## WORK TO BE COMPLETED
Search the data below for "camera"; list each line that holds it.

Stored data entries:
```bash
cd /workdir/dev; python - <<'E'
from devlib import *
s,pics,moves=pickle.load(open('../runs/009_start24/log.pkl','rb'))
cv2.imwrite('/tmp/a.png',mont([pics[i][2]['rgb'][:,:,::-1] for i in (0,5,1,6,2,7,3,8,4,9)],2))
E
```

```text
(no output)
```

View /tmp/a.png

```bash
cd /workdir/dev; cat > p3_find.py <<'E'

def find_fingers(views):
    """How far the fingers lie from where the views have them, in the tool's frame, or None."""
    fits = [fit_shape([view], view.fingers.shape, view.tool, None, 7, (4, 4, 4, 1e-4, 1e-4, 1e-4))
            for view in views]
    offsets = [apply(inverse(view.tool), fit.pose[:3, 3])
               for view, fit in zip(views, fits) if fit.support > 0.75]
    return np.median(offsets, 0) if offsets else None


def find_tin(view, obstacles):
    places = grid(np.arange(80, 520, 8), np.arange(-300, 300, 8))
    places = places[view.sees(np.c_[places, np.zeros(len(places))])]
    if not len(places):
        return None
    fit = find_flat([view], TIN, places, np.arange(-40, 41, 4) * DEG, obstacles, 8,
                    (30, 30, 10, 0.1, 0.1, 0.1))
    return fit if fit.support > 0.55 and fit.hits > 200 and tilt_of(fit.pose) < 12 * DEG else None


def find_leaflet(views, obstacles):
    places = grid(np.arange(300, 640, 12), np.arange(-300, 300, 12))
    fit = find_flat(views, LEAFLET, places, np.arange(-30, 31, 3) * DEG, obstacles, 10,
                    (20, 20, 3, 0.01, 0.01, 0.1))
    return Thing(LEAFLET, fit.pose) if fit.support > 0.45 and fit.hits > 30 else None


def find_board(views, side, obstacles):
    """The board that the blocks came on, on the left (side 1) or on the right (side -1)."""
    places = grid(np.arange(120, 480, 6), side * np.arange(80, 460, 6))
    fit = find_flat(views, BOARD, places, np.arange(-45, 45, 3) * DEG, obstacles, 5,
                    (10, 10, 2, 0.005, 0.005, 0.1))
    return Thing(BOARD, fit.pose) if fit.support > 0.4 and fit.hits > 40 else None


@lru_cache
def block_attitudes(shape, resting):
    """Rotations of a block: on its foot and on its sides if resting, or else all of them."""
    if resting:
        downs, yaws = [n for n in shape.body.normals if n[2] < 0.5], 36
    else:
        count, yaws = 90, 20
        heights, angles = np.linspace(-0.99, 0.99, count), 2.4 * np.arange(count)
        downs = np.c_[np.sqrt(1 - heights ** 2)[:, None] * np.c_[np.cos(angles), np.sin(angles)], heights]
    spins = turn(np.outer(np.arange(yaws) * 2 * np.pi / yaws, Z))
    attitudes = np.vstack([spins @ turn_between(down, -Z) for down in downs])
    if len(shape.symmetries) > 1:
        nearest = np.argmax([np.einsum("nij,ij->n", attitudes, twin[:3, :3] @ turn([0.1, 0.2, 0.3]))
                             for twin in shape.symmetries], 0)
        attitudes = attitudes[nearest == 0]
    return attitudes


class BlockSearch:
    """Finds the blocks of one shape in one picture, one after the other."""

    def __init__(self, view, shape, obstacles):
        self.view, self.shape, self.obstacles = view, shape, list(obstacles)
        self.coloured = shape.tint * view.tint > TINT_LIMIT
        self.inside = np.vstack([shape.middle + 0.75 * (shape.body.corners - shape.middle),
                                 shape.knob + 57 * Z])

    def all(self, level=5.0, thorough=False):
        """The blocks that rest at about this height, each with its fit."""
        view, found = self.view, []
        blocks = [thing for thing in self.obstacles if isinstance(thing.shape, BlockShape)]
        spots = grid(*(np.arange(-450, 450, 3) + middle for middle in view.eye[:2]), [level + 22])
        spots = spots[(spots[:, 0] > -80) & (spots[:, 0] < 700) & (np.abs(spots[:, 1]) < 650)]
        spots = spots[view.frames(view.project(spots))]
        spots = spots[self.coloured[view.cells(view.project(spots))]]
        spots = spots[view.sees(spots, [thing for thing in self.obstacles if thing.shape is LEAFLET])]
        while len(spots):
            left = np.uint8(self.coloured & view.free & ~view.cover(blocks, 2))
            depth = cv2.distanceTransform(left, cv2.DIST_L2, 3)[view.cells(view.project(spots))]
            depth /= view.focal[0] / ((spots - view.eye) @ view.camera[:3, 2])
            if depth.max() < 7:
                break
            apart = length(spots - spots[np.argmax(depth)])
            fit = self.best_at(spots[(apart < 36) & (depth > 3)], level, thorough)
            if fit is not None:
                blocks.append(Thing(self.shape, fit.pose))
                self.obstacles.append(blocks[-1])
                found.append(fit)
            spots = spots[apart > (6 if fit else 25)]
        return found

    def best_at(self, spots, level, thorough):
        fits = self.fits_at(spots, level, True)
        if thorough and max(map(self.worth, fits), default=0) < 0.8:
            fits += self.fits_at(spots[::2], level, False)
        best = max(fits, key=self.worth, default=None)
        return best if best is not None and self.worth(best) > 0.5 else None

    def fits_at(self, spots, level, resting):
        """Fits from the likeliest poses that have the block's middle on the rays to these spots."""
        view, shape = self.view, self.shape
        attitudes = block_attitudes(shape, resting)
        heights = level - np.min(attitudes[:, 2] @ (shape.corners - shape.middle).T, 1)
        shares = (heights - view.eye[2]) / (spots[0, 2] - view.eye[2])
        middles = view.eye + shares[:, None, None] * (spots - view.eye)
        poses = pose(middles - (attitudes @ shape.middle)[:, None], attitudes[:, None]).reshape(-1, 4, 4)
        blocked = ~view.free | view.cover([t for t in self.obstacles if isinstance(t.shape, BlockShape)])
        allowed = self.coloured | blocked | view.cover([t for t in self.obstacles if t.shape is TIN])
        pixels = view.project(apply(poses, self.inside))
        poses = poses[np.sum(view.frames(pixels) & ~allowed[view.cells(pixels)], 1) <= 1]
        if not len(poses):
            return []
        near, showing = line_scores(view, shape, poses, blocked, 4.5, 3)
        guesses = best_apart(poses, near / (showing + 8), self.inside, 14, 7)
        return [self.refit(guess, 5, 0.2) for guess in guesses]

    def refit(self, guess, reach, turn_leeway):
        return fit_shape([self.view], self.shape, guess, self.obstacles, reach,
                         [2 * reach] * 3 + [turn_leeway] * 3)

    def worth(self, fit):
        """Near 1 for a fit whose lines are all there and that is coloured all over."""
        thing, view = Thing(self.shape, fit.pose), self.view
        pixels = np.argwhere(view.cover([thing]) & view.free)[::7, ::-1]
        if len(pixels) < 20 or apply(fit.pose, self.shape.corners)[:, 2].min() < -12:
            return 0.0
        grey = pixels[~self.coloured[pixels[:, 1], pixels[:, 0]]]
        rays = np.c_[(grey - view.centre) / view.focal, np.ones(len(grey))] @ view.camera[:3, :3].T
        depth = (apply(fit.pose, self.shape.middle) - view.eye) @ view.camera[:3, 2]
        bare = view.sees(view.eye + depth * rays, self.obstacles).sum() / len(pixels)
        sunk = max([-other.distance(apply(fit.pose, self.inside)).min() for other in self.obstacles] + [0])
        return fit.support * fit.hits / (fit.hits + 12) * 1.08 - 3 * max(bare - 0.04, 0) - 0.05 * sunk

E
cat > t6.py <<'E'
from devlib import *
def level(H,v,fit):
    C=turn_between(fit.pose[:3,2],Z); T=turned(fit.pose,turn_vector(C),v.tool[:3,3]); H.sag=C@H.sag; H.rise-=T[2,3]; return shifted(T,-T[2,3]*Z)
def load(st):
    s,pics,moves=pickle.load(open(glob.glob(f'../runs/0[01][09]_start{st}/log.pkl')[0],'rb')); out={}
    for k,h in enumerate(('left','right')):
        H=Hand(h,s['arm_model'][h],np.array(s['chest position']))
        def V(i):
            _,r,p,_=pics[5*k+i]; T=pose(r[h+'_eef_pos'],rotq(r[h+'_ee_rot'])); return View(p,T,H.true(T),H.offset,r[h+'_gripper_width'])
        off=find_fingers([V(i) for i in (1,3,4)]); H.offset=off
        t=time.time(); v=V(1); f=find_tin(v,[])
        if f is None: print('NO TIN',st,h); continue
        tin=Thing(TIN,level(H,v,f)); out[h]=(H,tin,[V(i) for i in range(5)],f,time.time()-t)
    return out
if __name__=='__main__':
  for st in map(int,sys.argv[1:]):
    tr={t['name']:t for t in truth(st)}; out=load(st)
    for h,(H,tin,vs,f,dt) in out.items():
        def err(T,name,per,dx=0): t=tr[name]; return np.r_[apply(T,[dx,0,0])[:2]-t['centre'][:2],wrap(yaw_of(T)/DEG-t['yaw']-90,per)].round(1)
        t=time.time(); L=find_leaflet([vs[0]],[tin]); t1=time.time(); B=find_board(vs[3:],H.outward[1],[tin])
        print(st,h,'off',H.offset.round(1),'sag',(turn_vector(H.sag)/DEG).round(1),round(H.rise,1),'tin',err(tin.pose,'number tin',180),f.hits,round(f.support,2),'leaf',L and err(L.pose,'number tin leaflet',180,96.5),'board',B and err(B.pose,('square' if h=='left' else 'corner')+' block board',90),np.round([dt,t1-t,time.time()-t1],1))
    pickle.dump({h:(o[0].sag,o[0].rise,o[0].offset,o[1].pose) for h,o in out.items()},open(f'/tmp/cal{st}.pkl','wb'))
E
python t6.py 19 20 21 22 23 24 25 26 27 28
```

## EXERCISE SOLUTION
            depth /= view.focal[0] / ((spots - view.eye) @ view.camera[:3, 2])
        rays = np.c_[(grey - view.centre) / view.focal, np.ones(len(grey))] @ view.camera[:3, :3].T
        depth = (apply(fit.pose, self.shape.middle) - view.eye) @ view.camera[:3, 2]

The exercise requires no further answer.